182. The influence of Spanish on the Mayan language has been much greater, especially in this last century. The principal reason for this strong influence seems mostly to be because of the new technology being brought into the Mayan culture via the Hispano-Mexican culture. Many of the words which come with this technology are part of the global technological vocabulary while others are from the Spanish vocabulary or from the regional Mexican vocabulary. There are also other words from these technologically advanced cultures which are also being brought into the Mayan language. Thus baseball and sandwich as well as refrigerador and television are words which are to be found in Mayan today. However even as early as 1557 when the Mani land treaty was written Maya showed the propensity to incorporate new terminology in their language. At that time Spanish terminology for various official positions and political apparatuses had already been brought into use: gobernador, juez, alcalde, regidor, audencia, provincia, etc. Also for some reason it became immediately fashionable to have Spanish first names: Fransico de Montejo Xiu, Juan Cocom, Juan Hau, Gaspar Antonio Chi, etc.
Aside from the names for the items which are new to the Maya and the use of Spanish numbers mentioned in Sections 7 and 71, the Yucatecan Mayan language has stayed in remarkably good state of preservation despite the long continuous contacts with outside cultures. This can be seen in the modern short stories given in the Anthology section of this book. It is true that there are those speakers of the Mayan language today who tend to mix in a large Spanish vocabulary when speaking Mayan, with some people using up to or more than 25% Spanish. However, except for the things mentioned above it is almost always possible to find a perfectly good and well used Mayan word for most of the Spanish words interjected into the Mayan language.
183. Spanish words used in Mayan usually suffer a tonal change as was mentioned about numbers in Section 7. Spanish words are also with some frequency mispronounced, especially those words which have in them letters which are not normally used in the Mayan language.
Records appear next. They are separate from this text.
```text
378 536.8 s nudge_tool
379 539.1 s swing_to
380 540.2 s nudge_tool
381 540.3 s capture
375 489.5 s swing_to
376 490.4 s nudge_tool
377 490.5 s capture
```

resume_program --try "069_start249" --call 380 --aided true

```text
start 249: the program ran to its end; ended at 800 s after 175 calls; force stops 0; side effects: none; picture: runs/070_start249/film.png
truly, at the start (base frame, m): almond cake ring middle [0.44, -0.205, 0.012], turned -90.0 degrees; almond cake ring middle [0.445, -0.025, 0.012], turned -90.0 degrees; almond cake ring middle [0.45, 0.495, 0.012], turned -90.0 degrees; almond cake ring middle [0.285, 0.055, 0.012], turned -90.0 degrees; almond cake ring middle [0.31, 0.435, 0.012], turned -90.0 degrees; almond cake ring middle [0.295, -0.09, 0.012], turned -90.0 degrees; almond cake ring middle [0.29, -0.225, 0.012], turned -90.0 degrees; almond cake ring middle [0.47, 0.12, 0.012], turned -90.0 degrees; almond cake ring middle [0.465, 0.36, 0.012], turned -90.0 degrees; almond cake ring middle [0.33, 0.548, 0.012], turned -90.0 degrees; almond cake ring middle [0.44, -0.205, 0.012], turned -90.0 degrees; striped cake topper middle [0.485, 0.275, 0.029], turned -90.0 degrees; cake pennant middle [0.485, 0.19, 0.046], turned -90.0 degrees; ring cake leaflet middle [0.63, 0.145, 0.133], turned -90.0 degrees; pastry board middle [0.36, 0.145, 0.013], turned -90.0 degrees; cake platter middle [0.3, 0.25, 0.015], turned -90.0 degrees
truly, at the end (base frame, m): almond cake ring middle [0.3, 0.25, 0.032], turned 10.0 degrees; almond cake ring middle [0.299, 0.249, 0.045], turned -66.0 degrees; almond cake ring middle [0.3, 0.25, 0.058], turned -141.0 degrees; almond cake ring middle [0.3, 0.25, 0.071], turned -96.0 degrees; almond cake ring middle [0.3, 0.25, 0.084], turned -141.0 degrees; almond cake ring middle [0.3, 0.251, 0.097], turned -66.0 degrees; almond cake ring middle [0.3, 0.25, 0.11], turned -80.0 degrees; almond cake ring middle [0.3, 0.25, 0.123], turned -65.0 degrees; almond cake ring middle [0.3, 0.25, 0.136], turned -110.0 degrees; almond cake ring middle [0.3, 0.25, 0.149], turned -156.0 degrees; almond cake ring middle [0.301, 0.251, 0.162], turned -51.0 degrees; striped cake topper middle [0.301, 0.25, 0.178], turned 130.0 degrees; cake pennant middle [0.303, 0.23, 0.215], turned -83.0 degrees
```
184. Spanish verbs are turned into Mayan verbs by tacking on the following suffixes:
|-tic, -tah, -mah, -te
|-, -nahi, -nahaan, -nac
|-taal, -tabi, -taan, -taac
Conpesar (to confess):
conpesartic, conpesartah, conpesarmah, conpesarte
conpesar, conpesarnahi, conpesarnahaan, conpesarnac
conpesartaal, conpesartabi, conpesartaan, conpesartaac
185. Spanish nouns are not altered except for pronunciation when brought into the Mayan language. However the method by which the plural of these nouns is formed is quite varied. In some instances just the Spanish plural form is used. In other instances the Mayan plural marker -oob is appended to the plural form of the Spanish noun. This is the preferred method. And finally in some instances the Spanish noun has the Mayan plural marker attached directly to it. It seems that the choice of which type of plural marker to use is subject to individual preference and not to some set of rules.